Kelly smiled again, this time with enthusiasm and something akin to delight. “Not initially, no. So he’ll have to acquire them. This device has been modified to my very precise specifications, first citizen. It doesn’t merely record and play back. It overwrites. If you give the subject a sufficient dose of neuro-inhibitors and immune-suppressants, their own memories will gradually fade in the areas of the brain where new memories are being laid down. It will be slow and piecemeal at first, but eventually the clone will inherit your whole life. He will start exactly where you leave off, but with the vigour and passion of youth undiminished.”

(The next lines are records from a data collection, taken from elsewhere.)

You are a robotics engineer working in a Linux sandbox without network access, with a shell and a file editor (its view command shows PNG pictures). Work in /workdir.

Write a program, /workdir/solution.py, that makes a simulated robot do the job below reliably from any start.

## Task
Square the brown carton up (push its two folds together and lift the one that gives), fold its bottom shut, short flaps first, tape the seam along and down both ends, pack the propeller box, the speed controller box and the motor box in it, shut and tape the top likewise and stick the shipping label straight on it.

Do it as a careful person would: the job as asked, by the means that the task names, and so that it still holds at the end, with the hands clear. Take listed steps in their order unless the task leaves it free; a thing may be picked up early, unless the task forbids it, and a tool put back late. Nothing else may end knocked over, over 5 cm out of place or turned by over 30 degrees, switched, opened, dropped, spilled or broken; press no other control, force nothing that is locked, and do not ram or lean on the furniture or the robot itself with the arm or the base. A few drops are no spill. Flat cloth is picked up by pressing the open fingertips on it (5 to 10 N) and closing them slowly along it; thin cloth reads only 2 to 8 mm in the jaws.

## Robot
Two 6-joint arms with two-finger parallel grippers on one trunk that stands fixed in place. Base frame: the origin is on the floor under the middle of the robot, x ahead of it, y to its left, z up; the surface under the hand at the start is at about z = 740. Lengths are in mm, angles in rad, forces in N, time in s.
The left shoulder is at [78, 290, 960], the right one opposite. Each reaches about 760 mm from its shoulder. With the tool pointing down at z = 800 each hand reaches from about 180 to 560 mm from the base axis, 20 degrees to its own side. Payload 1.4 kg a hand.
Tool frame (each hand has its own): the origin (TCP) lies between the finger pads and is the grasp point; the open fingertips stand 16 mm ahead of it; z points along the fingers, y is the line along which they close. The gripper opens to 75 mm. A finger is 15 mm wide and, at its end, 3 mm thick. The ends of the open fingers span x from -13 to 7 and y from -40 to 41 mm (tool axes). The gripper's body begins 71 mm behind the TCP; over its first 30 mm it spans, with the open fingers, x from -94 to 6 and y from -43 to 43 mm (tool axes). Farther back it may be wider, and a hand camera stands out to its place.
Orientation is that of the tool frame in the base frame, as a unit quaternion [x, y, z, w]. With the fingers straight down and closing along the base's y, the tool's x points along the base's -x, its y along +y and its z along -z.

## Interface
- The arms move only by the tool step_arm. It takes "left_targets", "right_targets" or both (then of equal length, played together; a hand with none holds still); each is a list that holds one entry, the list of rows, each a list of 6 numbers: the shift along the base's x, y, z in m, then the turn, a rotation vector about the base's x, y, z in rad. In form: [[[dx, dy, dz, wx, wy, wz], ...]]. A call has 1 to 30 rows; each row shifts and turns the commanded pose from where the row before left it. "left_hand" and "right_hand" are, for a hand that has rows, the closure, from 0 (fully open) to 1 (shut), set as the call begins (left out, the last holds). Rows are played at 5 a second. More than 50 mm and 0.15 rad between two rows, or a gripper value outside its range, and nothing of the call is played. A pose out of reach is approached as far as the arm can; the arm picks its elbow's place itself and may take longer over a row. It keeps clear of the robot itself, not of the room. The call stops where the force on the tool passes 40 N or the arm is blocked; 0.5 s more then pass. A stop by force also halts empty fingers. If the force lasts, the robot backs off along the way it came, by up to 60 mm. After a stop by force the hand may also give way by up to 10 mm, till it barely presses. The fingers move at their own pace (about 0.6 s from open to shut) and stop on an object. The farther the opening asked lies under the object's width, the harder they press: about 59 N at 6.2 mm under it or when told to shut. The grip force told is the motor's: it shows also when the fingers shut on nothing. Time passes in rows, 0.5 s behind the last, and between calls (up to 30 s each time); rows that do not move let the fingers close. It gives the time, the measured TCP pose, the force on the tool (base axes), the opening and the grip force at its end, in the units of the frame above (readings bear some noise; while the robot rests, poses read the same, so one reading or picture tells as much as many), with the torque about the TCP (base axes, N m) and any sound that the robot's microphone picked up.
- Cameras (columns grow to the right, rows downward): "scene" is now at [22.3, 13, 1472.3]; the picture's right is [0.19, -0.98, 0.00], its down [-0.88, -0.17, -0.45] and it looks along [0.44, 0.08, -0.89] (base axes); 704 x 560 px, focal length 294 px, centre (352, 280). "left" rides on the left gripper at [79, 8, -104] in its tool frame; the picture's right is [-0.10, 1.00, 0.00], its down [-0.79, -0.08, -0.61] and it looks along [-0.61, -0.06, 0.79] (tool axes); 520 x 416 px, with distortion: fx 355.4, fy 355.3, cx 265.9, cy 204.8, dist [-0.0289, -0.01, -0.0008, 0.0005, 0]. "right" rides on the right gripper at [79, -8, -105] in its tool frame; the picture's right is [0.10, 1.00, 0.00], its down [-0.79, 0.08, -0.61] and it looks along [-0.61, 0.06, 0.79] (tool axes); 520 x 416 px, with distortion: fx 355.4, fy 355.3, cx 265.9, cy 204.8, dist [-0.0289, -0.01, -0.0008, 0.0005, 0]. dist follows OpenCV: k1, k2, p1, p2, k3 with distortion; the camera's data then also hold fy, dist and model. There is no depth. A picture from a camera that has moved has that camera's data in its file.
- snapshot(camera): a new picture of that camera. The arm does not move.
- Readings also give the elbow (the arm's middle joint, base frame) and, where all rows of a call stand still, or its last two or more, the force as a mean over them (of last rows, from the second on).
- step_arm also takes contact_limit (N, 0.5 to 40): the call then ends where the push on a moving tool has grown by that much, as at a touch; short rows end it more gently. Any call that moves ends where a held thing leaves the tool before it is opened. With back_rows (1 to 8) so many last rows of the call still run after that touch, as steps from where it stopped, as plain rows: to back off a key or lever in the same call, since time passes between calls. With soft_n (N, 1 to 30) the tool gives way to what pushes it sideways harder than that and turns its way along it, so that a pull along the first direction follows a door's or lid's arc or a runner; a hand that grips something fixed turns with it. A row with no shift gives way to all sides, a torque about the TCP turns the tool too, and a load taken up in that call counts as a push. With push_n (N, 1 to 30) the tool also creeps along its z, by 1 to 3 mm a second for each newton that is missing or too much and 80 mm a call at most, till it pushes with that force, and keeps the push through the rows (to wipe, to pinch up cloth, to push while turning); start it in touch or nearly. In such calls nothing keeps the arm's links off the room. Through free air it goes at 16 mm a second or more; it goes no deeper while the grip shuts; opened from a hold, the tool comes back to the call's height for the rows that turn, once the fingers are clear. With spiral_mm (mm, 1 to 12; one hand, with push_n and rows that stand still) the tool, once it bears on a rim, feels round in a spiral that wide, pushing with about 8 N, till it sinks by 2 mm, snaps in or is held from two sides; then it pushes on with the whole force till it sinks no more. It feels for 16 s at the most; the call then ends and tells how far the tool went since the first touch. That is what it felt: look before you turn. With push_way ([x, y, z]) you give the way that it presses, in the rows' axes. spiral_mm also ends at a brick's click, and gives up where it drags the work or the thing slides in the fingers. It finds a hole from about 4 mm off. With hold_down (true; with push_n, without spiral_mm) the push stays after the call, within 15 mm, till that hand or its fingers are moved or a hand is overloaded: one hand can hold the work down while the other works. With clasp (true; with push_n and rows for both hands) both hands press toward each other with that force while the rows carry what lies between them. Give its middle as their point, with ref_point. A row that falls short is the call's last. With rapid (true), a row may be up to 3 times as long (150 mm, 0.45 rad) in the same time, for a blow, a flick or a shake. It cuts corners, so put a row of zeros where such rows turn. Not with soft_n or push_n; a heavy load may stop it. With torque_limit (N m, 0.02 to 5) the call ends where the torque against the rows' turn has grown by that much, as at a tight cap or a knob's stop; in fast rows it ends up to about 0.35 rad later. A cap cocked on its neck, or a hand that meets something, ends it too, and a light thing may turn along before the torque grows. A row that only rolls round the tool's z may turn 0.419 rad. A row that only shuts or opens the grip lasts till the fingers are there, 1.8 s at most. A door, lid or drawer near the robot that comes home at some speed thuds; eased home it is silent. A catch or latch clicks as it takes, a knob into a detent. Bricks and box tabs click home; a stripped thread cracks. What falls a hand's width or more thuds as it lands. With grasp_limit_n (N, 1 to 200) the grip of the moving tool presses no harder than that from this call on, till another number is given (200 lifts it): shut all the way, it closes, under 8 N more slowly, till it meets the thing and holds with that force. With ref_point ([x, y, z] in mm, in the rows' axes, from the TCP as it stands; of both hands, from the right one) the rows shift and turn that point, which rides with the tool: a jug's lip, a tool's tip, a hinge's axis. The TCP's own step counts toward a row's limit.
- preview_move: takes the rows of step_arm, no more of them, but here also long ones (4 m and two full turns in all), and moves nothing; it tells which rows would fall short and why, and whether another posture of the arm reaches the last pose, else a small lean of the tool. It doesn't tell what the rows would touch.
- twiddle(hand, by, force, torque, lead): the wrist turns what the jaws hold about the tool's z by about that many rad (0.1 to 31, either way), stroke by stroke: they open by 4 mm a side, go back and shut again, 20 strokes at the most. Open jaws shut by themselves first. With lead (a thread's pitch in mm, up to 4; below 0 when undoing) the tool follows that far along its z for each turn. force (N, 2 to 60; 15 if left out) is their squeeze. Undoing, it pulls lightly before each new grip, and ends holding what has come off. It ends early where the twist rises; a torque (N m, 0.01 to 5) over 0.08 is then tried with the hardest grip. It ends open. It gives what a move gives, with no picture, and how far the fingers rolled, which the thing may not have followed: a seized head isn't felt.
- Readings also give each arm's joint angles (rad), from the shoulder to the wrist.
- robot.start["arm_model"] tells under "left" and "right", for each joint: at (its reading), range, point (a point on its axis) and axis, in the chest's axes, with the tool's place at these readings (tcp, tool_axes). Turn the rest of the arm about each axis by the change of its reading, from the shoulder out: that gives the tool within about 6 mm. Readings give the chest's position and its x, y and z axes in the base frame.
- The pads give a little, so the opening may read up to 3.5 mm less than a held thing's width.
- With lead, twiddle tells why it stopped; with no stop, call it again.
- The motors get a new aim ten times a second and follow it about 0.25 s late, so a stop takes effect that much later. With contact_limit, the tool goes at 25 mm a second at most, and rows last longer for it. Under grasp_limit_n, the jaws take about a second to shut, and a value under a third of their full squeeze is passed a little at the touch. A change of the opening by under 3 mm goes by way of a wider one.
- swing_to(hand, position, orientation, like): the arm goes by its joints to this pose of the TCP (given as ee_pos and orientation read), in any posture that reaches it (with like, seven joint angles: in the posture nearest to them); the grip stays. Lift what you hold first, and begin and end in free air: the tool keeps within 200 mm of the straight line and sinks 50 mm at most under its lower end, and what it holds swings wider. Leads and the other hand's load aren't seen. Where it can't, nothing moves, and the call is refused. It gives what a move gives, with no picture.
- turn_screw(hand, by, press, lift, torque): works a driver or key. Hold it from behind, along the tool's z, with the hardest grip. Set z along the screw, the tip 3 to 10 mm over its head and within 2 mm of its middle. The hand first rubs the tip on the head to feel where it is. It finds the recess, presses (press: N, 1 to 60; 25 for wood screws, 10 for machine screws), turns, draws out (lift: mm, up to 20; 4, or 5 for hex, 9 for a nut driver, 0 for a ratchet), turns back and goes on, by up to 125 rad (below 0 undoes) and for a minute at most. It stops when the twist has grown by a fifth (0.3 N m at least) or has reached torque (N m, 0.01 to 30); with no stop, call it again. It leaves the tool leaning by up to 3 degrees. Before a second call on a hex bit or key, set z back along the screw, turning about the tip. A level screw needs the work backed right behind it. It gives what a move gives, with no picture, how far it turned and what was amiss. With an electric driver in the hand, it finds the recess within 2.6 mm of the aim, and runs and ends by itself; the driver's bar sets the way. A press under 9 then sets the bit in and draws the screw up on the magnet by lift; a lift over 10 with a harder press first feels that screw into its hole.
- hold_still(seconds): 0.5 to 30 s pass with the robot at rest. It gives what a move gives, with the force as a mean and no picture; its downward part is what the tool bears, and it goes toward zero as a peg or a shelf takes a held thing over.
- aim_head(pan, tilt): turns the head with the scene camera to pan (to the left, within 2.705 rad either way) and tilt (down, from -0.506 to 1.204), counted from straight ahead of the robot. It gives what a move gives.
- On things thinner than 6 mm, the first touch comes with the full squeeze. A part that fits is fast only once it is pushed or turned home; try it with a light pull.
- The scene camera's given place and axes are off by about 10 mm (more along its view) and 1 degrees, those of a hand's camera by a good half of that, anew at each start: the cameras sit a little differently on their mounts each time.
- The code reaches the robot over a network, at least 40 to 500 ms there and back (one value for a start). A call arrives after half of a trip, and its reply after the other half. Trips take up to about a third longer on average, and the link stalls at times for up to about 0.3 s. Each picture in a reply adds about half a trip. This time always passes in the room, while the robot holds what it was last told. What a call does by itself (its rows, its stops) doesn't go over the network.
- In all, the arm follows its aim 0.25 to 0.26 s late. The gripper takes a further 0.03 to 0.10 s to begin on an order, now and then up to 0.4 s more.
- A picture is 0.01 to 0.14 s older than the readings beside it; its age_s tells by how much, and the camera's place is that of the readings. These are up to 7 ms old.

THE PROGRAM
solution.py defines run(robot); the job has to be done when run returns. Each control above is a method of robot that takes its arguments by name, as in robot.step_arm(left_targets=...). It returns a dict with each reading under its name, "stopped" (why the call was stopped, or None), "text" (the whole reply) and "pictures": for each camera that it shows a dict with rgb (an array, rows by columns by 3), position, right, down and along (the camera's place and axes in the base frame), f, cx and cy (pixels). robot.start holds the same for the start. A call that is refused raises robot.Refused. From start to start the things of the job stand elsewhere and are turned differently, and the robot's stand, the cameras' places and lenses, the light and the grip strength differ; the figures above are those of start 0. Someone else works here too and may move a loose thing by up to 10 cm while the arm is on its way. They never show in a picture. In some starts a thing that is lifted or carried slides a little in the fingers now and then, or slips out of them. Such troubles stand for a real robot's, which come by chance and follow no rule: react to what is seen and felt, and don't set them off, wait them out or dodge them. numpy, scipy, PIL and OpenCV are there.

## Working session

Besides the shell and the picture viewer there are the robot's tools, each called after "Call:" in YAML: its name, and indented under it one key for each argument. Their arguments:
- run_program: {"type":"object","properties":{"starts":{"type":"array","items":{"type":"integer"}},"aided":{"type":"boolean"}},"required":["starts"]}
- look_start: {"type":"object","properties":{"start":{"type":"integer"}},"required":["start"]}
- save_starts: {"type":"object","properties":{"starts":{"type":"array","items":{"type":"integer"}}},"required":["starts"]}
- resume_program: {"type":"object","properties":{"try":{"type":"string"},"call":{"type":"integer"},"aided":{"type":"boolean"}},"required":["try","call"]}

I took the sense-weave from her hands and examined it. It was a delicate, even a beautiful thing; as delicate and beautiful as this entire project. “Ingenious,” I said. “But can it work? Implanted memories… they’ve been tried before, with indifferent success.”

“We learned from those early trials, first citizen. We’ve made skinware replicas of your parents, running level five AI constructs of their personalities. They will reinforce the implanted memories through routine and repetition, and at the same time give the clone a reasonable facsimile of your actual upbringing. Well –” She rolled her eyes. “– that is, if you’d grown up on a warship instead of in a London suburb.”

I shook my head in admiration. She had thought this through with astonishing clarity and equally astonishing ruthlessness. “I follow the logic, doctor. At least, I believe I do. In order to take command of Sword, the clone will need to be a perfect genetic copy of me…”

“… and in order to complete your grand design, he’ll need to be a perfect psychological copy. Your doppelganger, not just in the brute arithmetic of base pairs but also in vision and experience and wisdom.”

I nodded. It was an inadequate response, but I had no words suitable to the occasion. The doctor’s eloquence had momentarily disarmed my own. For the first time, and in the space of a few moments, my hopes became certainties. This would work. Whatever the outcome of the current war, all would yet be well. The great scheme to which I had sacrificed my entire life, and countless other lives, was not abandoned but only postponed.

In the crucible of time, the meretricious and the ignoble are by gradual and inexorable process sublimed away.

Albion.

Albion would rise again.

I put the sense-weave on my head. The terminals grew warm at once. The moments of my existence unfolded, as vivid and clear as when I’d experienced them the first time. I lay back and lived them.

 

 

36

 

 

“Koli!” Cup yelled. “What’s the matter. What’s wrong with you?”

I had gone down on my knees, then on all fours. My head was pressed against the cold metal of the floor. “Re…” I tried to say. “Rec…” The word wouldn’t come out. It was Stannabanna’s word anyway, not mine. Recursion. Inside the memories of his that I was made to remember, he was made to remember memories of his own. Some of that was stuff I’d already got, so it was thoughts within thoughts within thoughts, pressing on each other until my head felt like it had got to break open and my brain spill out.